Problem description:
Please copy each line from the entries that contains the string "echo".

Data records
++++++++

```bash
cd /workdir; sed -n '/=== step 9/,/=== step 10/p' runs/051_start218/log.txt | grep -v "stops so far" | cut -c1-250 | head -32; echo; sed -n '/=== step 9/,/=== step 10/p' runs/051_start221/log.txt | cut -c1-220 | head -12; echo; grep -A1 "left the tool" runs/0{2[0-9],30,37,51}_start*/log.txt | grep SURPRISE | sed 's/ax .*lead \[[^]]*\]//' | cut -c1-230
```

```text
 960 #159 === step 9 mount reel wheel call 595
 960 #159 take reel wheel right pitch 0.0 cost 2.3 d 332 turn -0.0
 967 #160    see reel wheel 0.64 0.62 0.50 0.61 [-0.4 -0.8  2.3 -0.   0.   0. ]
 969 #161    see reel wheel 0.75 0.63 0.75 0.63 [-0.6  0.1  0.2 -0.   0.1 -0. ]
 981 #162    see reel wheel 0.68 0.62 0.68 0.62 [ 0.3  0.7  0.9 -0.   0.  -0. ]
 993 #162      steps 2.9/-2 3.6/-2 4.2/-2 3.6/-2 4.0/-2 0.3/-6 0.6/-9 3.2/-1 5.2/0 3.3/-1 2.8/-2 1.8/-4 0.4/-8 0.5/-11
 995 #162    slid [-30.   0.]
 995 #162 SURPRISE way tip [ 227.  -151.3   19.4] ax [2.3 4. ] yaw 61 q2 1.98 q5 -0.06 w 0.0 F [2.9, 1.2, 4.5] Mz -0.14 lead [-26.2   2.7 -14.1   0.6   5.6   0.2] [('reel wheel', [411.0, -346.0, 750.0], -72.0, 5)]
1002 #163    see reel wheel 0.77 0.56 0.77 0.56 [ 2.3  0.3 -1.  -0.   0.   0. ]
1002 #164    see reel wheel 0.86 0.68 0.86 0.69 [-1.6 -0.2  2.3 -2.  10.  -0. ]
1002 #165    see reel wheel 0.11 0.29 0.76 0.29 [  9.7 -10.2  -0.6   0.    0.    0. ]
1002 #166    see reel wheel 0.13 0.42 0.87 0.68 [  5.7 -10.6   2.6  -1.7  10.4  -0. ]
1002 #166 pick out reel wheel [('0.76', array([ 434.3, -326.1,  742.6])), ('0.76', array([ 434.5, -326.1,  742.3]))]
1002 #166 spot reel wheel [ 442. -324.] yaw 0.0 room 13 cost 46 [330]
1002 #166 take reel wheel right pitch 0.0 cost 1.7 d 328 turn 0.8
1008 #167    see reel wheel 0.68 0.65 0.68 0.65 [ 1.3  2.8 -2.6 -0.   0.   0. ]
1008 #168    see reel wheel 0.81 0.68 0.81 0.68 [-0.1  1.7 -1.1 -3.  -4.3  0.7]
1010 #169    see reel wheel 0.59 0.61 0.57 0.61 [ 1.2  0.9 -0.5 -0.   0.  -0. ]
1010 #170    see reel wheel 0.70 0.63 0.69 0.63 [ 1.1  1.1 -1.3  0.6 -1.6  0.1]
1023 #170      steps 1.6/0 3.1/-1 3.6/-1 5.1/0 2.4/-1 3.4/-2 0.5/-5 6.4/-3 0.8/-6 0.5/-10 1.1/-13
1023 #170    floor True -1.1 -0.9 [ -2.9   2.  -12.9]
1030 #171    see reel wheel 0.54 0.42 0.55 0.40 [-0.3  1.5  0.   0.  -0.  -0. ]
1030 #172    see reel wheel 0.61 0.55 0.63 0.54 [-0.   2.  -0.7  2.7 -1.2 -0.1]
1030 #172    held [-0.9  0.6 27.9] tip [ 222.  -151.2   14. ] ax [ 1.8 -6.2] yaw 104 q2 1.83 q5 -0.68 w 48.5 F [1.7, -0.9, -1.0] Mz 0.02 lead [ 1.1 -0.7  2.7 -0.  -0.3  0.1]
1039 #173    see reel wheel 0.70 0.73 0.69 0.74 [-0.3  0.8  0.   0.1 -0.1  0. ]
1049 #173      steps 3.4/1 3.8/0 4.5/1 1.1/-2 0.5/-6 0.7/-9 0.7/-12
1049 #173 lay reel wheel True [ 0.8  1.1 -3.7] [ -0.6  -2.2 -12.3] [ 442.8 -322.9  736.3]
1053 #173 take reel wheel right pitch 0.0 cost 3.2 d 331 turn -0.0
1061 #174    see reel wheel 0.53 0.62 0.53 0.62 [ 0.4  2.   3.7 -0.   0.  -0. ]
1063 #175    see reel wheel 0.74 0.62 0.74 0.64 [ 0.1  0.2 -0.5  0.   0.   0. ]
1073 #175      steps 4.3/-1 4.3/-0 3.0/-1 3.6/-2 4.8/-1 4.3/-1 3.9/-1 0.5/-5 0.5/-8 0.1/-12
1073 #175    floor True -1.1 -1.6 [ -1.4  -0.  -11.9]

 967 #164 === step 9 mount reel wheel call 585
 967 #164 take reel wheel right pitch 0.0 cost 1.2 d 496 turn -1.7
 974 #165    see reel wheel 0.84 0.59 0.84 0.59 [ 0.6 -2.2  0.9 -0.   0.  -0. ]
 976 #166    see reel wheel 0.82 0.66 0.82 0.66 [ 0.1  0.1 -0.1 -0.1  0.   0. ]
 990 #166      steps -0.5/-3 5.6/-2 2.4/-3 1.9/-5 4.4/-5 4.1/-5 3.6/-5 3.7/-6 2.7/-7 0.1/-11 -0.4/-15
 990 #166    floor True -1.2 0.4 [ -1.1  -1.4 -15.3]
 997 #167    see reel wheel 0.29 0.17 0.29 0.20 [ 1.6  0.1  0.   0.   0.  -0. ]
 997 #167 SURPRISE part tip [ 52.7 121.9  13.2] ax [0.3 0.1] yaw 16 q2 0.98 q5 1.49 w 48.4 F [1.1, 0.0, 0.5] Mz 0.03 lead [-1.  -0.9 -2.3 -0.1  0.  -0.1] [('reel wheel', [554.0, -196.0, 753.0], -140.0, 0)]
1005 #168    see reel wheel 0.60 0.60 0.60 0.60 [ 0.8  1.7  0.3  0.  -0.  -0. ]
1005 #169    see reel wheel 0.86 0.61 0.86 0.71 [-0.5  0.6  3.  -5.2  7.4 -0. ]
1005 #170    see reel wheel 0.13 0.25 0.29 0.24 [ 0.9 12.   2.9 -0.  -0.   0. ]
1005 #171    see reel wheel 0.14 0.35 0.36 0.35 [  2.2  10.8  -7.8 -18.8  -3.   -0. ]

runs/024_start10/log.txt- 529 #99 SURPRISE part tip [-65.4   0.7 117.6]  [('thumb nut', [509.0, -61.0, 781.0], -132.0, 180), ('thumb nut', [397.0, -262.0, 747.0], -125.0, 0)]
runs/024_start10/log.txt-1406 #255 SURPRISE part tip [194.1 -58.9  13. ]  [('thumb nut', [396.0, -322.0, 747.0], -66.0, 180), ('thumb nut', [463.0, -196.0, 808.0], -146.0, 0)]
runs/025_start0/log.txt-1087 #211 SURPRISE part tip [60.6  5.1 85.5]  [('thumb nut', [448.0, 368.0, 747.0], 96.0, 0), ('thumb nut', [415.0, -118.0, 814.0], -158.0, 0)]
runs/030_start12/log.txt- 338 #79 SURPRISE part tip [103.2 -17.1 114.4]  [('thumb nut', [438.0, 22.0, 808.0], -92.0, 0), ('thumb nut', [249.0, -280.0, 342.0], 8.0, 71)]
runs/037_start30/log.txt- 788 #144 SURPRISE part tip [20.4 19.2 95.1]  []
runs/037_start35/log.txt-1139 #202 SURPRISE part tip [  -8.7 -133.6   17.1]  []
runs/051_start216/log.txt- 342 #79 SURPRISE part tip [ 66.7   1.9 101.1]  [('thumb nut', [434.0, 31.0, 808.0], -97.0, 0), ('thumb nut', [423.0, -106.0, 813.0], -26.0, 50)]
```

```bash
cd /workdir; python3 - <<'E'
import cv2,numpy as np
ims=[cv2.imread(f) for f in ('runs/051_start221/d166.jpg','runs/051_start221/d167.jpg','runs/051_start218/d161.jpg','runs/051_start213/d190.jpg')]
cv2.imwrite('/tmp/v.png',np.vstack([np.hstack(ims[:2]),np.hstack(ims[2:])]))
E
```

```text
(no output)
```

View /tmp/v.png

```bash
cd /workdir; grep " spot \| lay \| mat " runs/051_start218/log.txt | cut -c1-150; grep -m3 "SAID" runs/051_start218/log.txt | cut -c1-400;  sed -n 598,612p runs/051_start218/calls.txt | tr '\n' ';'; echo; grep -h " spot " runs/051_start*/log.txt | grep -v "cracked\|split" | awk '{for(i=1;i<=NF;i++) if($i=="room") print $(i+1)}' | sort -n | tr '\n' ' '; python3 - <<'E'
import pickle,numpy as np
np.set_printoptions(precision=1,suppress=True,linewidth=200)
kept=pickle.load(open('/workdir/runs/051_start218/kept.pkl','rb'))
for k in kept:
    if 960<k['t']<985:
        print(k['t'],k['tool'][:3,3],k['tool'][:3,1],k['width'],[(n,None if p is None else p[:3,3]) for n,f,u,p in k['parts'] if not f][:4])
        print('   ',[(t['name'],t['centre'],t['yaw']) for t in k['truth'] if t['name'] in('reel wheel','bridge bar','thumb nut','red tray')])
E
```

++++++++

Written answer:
cd /workdir; sed -n '/=== step 9/,/=== step 10/p' runs/051_start218/log.txt | grep -v "stops so far" | cut -c1-250 | head -32; echo; sed -n '/=== step 9/,/=== step 10/p' runs/051_start221/log.txt | cut -c1-220 | head -12; echo; grep -A1 "left the tool" runs/0{2[0-9],30,37,51}_start*/log.txt | grep SURPRISE | sed 's/ax .*lead \[[^]]*\]//' | cut -c1-230
cd /workdir; grep " spot \| lay \| mat " runs/051_start218/log.txt | cut -c1-150; grep -m3 "SAID" runs/051_start218/log.txt | cut -c1-400;  sed -n 598,612p runs/051_start218/calls.txt | tr '\n' ';'; echo; grep -h " spot " runs/051_start*/log.txt | grep -v "cracked\|split" | awk '{for(i=1;i<=NF;i++) if($i=="room") print $(i+1)}' | sort -n | tr '\n' ' '; python3 - <<'E'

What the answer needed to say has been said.